Qui a tué la musique de film ?
POOOIIINNNNNN !!!
C’est le bruit du blockbuster le soir au fond des salles obscures. Qui n’a pas déjà subi ce son si particulier, qui fait vibrer les sols et décoller les tympans, et que l’on ne cesse d’entendre à l’heure actuelle dans le moindre blockbuster ? Ce son, c'est celui d'une industrie en pleine mutation, passant du symphonique au sound-design et délaissant les mélodies au profit d'une musique fabriquée au mètre, uniforme. Triste constat, mais qui ne doit pas faire oublier que l'espoir reste permis.
La musique des blockbusters a changé. Pour s'en rendre compte, de simples comparaisons suffisent. Par exemple, entre le Superman de 1978 composé par John Williams et celui que Hans Zimmer met en musique 34 ans plus tard dans Man of Steel. D’un côté, nous avons une musique riche, mélodique et finement orchestrée. De l’autre, des percussions brouillonnes, des basses très profondes, de simples crescendos et peu de travail mélodique. Autre cas de figure : entre Conan le Barbare de Basil Poledouris composé en 1982 et Conan de Tyler Bates en 2011. La comparaison fait d'autant plus mal que Poledouris a composé ce qui est aujourd’hui considéré comme l’une des plus grandes musiques de film de tous les temps, alors que Tyler Bates n'arrive à créer qu’une sorte de world music plate, sans aucune envergure et gangrénée par des effets synthétiques.
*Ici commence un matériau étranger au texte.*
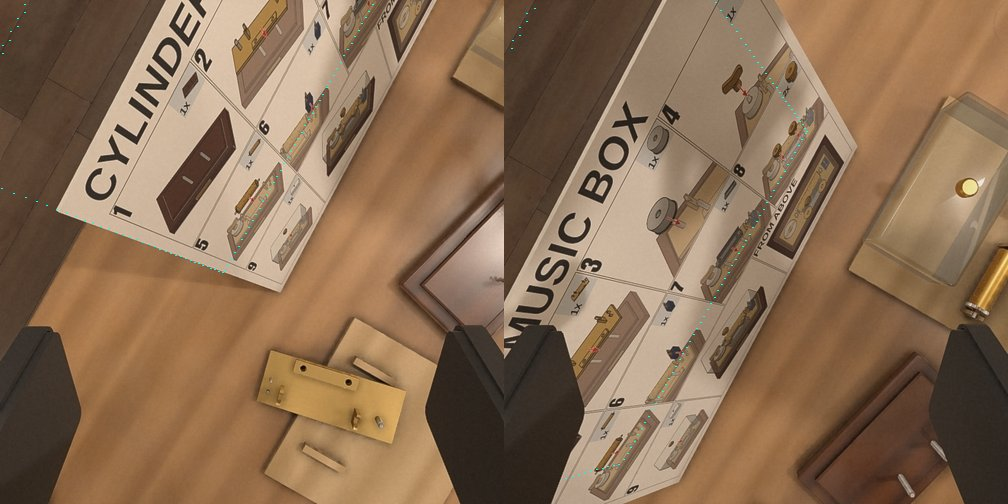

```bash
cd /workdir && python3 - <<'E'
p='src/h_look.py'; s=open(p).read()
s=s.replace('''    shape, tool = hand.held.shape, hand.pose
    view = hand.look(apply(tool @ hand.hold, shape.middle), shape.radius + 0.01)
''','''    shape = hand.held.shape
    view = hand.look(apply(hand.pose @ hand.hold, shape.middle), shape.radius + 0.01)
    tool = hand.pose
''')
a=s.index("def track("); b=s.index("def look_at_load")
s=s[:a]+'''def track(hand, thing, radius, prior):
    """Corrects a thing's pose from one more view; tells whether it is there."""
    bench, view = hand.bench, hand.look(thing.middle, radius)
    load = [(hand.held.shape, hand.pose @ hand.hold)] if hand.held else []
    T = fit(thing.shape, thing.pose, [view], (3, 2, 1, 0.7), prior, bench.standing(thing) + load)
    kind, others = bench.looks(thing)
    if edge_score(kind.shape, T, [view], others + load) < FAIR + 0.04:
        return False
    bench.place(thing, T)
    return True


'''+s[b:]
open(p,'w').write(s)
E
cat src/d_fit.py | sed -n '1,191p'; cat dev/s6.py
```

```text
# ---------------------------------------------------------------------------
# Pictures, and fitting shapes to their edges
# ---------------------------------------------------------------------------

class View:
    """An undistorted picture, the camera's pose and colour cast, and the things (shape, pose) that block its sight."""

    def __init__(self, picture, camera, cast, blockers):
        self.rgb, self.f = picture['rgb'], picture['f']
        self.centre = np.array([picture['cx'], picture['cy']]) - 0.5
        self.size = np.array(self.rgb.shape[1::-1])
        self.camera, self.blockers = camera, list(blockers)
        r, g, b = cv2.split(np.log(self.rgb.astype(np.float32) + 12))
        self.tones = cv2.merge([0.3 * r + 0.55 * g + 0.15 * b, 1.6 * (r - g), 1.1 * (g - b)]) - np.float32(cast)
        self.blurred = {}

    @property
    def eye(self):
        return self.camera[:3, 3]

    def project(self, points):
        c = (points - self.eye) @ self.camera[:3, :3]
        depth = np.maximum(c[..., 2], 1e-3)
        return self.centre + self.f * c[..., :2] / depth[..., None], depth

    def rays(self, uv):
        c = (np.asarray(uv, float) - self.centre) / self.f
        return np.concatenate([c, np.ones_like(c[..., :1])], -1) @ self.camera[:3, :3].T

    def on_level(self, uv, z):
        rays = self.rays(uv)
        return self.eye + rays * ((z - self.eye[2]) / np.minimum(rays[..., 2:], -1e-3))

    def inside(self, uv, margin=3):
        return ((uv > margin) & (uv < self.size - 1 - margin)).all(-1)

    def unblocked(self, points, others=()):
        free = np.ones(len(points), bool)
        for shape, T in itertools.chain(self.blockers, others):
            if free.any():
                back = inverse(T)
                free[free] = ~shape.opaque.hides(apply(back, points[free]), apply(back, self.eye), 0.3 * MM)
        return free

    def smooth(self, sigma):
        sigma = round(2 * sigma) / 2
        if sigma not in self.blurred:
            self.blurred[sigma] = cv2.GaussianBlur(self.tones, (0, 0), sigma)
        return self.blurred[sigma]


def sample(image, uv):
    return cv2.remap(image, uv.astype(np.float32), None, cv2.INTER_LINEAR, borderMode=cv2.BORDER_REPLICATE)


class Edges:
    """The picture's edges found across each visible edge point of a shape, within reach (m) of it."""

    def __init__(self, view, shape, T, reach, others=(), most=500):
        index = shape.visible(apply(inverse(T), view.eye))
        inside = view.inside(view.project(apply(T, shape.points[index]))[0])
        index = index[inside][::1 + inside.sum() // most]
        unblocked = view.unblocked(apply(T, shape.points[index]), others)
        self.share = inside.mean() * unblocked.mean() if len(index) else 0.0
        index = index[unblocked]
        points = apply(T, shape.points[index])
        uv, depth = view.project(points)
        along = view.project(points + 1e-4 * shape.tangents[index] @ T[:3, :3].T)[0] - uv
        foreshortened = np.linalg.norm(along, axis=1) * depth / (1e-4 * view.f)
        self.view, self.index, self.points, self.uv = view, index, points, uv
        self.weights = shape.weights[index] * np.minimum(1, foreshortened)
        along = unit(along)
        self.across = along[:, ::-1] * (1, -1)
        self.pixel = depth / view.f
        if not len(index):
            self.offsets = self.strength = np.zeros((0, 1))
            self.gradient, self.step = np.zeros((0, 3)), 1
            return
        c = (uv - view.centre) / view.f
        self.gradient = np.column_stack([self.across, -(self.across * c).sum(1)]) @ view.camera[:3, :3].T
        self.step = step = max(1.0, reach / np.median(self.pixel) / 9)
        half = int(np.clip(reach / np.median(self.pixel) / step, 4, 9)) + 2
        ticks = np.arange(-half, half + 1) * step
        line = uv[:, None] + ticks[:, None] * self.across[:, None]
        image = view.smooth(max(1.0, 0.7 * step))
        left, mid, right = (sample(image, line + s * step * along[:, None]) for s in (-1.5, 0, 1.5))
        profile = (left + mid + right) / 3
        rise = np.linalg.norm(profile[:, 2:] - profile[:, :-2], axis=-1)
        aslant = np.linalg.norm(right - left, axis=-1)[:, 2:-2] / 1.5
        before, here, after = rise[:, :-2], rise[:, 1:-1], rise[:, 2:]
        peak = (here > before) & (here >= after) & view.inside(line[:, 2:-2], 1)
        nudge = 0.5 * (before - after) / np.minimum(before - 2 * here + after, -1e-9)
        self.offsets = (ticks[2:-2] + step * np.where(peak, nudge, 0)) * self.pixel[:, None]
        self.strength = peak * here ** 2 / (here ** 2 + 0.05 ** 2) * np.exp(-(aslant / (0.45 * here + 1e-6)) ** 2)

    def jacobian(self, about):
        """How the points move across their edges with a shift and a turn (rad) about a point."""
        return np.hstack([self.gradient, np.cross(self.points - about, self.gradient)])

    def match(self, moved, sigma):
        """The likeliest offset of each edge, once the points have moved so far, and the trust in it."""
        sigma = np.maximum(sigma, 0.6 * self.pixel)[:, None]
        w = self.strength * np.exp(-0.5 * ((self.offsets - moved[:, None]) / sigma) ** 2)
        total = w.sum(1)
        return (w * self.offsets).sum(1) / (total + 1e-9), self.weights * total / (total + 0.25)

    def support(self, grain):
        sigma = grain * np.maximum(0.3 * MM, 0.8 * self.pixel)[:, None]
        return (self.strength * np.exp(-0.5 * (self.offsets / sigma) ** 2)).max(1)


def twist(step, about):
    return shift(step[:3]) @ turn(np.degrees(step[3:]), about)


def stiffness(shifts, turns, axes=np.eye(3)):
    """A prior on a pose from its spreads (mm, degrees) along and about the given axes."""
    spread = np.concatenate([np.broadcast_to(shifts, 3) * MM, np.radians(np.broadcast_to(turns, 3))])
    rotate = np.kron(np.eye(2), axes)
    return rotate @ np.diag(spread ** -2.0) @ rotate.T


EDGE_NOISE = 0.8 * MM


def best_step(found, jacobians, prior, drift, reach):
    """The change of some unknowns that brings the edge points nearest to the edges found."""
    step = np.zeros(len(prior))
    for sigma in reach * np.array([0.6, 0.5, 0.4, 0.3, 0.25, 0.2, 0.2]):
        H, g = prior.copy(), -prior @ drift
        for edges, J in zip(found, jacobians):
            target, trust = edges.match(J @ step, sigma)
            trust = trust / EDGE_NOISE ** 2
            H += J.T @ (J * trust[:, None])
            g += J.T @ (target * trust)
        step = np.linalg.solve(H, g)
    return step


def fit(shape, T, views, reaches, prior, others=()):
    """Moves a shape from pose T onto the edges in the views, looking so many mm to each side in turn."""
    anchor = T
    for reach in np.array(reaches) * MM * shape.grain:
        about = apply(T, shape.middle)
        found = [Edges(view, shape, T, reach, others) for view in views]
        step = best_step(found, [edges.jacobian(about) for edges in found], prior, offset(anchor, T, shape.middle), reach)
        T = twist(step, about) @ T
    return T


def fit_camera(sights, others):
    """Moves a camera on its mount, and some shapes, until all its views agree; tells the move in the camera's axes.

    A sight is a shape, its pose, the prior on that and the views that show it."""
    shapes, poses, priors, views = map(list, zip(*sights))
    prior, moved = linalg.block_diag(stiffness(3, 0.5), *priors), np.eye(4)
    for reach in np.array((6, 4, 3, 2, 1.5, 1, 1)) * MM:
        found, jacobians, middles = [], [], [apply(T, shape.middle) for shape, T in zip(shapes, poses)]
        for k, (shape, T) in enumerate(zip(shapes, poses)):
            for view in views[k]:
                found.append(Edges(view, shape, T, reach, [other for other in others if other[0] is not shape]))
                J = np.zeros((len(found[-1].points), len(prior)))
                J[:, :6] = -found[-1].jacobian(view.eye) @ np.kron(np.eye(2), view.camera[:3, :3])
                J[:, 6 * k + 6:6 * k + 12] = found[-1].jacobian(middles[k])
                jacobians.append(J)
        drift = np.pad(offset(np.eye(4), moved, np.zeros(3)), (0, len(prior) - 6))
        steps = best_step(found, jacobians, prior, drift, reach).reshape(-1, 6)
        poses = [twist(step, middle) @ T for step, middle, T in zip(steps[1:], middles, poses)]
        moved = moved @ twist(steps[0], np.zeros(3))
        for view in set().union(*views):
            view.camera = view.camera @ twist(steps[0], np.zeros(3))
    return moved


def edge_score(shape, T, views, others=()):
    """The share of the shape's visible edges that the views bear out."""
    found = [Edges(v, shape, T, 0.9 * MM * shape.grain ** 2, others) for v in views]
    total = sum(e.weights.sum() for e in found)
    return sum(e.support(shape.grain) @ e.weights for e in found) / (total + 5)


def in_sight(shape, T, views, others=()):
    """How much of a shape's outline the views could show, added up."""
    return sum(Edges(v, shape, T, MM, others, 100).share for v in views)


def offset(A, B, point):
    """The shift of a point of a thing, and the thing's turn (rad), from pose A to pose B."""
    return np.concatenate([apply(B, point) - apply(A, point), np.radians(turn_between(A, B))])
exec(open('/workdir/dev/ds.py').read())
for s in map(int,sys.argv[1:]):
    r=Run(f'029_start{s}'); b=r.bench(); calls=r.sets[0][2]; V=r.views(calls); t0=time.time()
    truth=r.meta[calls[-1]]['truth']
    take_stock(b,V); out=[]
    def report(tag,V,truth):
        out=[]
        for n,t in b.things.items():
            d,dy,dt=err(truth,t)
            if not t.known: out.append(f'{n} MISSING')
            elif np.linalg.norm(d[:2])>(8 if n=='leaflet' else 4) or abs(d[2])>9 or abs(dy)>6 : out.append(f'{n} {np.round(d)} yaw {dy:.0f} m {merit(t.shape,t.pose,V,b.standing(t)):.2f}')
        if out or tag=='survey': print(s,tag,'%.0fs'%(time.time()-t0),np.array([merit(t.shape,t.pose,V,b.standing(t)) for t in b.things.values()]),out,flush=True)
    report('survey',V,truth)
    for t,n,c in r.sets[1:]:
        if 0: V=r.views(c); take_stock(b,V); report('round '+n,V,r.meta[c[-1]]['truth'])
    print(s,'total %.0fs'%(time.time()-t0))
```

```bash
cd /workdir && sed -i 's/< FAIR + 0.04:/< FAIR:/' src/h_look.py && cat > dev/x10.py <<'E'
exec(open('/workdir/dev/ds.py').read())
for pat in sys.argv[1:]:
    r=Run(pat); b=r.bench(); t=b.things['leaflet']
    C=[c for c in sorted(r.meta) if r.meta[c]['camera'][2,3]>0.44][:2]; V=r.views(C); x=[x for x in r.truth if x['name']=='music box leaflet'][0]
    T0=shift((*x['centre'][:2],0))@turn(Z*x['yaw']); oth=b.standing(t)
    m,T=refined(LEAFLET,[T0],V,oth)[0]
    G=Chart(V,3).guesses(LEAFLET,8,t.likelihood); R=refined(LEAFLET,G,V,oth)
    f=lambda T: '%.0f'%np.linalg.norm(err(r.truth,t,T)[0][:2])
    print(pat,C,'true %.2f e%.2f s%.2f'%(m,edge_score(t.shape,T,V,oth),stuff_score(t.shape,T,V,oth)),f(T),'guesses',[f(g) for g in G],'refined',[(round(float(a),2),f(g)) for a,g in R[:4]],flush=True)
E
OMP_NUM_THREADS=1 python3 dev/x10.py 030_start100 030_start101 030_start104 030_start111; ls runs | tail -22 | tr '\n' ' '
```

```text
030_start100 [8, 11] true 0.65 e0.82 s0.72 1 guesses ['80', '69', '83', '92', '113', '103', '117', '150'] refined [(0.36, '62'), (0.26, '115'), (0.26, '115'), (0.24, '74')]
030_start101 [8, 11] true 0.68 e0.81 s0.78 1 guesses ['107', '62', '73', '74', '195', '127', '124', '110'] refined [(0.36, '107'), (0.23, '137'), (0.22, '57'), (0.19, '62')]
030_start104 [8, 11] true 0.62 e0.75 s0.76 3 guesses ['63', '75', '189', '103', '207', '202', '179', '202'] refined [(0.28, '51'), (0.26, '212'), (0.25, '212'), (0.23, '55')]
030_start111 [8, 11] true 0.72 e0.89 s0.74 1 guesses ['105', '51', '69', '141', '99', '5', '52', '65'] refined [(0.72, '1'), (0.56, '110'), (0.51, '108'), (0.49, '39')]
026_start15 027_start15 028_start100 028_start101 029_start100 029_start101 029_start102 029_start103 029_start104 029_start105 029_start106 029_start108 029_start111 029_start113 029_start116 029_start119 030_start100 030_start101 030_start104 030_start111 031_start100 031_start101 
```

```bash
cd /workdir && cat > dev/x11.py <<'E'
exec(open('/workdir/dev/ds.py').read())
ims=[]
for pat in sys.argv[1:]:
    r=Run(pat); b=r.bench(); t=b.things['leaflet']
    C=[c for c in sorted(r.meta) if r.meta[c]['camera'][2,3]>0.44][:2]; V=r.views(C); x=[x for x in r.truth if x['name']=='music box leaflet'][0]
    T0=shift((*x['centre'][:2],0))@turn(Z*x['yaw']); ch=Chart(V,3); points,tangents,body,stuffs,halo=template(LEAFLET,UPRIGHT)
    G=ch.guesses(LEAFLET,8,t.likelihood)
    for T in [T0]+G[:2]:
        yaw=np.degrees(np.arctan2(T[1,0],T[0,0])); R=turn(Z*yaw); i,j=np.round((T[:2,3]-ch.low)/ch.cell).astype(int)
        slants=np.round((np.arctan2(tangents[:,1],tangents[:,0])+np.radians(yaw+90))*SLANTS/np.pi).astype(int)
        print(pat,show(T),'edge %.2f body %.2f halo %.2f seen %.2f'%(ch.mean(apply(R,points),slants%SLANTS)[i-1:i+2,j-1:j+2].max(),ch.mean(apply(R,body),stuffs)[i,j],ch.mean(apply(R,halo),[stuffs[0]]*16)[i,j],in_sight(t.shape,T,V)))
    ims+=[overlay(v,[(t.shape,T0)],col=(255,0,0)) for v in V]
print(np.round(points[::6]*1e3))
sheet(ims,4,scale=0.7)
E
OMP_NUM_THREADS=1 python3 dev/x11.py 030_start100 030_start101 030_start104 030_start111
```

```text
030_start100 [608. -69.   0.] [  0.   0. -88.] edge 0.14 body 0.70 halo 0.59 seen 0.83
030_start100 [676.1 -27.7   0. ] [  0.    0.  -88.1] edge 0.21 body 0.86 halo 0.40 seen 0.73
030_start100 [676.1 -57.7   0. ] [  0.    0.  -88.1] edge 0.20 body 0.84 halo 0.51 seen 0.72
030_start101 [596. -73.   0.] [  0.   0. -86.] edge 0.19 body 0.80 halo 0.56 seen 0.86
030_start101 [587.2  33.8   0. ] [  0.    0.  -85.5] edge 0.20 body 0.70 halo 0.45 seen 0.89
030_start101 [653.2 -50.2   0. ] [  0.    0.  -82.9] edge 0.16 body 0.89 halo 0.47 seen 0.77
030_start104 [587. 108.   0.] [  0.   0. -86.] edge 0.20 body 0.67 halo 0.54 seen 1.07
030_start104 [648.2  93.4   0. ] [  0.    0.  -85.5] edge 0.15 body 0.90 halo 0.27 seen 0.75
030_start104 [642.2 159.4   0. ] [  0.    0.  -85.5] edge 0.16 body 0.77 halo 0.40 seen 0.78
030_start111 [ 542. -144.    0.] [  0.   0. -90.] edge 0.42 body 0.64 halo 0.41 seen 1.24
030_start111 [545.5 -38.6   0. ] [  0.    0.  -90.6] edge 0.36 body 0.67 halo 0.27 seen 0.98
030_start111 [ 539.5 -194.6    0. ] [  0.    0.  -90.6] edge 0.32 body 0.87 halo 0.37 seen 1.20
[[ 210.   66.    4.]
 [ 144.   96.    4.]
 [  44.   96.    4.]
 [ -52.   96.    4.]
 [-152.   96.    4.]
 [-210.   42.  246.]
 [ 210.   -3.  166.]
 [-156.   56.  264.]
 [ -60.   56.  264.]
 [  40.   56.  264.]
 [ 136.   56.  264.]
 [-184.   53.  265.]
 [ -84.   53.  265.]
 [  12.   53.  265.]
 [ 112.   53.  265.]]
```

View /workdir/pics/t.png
Tyler Bates en plein travail sur Conan
Entre ces 2 approches, il n’y a pas seulement 30 ans d’écart. Il y a aussi un écart de talents et un écart de mentalités. Evidemment, les films sont différents les uns des autres et sont amenés à concevoir des approches musicales elles aussi différentes. À chaque époque son film et à chaque film sa musique. Mais comment ne pas regretter les envolées symphoniques de John Williams et les chœurs tribaux de Basil Poledouris ? Pourquoi se contenter de la pauvreté qui nous est offerte par Hans Zimmer et Tyler Bates ? Aujourd’hui, la musique de film hollywoodienne s'apparente à du design sonore plus ou moins réussi, quand ce n'est pas tout simplement de la musique de bande-annonce, percussive, primale et primaire, peu mélodique. Quelque chose de très symptomatique de l'époque actuelle, où tout doit être évident et prémâché pour le grand public. Il faut que ça pète, que ça marque immédiatement le spectateur. Résultat ? Certains de ces morceaux nouvelle génération sont maintenant rentrés dans l'inconscient collectif et font partie de la popculture. Pas étonnant dès lors d'entendre du Man of Steel utilisé à toutes les sauces dans des reportages de "Téléfoot", du Inception dans "Tellement vrai" sur NRJ 12 ou de reconnaître le thème de Pacific Rim en guise de générique de l'émission de Canal+ "Le Supplément". Et comble de l'infamie : le thème de Pirates des Caraïbes (dont on ne connait même plus la paternité, tant la consanguinité règne en maitre dans la Zimmer family) a même eu droit à son propre tube remixé façon techno. Avec des Lego dans le clip.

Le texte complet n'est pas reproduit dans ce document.